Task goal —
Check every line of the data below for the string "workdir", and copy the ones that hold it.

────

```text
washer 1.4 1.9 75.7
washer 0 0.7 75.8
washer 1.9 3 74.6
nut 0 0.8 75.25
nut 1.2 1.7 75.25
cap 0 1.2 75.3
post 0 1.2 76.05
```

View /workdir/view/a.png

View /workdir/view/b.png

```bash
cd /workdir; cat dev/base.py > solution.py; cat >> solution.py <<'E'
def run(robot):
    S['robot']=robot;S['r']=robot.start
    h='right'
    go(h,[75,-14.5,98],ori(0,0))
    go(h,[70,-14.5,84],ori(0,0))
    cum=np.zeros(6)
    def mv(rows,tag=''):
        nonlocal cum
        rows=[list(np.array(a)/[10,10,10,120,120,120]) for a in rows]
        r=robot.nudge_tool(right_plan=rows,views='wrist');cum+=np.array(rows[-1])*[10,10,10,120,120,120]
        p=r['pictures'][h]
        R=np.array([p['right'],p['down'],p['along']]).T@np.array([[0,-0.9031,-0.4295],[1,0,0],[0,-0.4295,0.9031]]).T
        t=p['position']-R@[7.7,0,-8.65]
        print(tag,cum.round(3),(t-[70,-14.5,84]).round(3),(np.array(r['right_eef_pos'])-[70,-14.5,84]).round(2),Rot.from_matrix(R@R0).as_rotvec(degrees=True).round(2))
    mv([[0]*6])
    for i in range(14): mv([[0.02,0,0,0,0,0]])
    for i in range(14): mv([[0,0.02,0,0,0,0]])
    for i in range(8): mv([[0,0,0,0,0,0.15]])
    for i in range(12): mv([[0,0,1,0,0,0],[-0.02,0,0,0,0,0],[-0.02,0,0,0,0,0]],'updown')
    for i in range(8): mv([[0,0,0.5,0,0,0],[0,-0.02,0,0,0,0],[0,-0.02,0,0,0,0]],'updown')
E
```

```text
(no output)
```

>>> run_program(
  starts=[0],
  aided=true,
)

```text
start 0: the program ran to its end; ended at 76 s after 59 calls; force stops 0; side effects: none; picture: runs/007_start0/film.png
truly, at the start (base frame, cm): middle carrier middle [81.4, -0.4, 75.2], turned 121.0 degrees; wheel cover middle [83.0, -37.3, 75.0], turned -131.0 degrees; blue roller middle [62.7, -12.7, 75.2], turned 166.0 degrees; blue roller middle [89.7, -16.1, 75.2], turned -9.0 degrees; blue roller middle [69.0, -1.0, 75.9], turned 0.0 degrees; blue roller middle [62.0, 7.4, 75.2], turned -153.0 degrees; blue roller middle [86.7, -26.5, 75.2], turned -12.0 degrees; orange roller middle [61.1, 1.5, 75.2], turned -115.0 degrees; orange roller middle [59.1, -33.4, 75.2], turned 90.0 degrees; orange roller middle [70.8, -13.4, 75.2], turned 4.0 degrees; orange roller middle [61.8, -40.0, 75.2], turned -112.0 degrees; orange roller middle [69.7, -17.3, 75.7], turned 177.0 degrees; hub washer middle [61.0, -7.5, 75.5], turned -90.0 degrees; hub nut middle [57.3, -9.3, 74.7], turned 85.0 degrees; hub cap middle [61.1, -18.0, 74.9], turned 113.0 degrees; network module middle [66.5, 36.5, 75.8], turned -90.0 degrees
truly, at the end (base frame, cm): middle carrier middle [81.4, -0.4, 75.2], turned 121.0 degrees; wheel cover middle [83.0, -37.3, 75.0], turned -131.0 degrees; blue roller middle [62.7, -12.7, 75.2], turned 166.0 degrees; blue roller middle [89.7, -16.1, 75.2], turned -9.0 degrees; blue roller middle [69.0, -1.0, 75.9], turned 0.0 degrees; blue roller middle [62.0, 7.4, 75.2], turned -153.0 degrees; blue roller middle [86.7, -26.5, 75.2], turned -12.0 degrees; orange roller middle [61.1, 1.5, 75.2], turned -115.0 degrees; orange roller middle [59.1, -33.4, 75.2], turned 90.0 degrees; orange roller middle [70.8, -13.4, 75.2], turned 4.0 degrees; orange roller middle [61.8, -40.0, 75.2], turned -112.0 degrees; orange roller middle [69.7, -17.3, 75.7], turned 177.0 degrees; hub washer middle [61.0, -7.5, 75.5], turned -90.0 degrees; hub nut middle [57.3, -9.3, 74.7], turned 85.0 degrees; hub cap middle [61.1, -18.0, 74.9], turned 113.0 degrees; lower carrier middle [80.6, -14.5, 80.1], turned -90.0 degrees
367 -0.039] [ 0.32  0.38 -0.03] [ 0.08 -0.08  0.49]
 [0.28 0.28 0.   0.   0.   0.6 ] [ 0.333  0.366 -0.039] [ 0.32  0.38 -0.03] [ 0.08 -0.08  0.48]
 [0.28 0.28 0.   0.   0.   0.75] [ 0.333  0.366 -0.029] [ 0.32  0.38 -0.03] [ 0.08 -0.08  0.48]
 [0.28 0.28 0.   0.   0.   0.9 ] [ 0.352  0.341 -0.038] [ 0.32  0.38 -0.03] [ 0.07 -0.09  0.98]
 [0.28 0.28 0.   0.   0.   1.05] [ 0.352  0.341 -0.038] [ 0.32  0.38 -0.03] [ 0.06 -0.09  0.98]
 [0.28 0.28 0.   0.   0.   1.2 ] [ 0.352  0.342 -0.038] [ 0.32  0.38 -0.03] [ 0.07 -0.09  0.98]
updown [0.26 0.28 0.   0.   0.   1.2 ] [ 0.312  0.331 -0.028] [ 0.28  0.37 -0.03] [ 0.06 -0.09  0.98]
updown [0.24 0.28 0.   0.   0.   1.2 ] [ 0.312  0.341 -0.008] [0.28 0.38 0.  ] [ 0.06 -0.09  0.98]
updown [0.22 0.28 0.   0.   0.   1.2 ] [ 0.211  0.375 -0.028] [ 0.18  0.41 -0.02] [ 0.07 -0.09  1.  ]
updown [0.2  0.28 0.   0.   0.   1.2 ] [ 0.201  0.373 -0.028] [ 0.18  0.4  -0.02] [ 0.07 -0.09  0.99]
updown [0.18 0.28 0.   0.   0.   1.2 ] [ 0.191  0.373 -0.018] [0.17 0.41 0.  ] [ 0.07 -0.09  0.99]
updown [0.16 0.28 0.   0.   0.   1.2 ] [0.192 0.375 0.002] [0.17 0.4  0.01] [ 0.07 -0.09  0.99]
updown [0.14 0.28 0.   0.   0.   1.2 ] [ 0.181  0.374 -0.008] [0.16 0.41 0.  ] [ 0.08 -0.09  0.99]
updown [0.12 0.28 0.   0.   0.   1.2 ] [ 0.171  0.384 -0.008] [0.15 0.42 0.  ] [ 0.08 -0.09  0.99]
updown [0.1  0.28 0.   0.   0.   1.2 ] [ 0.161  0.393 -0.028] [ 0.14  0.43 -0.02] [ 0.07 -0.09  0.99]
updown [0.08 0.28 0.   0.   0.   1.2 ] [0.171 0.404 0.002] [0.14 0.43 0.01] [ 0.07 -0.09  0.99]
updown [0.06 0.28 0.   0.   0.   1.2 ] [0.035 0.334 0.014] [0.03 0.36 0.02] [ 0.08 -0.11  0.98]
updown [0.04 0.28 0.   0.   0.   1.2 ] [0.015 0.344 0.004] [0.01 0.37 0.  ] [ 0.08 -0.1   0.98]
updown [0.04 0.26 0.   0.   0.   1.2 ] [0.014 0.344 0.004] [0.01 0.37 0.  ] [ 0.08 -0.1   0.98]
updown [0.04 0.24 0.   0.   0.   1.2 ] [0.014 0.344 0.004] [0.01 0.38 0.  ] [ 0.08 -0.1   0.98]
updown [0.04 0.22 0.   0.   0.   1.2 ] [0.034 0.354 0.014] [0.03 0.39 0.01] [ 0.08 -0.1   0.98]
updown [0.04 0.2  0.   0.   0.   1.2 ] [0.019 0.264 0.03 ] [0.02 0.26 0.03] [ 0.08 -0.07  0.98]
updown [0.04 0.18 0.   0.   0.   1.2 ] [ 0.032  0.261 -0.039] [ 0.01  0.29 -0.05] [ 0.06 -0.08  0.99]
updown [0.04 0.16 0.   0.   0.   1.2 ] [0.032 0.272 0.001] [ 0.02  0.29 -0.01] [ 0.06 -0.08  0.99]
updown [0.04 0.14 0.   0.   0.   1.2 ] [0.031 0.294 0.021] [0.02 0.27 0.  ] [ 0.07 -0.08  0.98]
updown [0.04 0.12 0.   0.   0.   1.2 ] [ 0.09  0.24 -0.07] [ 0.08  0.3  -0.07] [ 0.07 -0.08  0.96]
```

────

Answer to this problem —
View /workdir/view/a.png
View /workdir/view/b.png
cd /workdir; cat dev/base.py > solution.py; cat >> solution.py <<'E'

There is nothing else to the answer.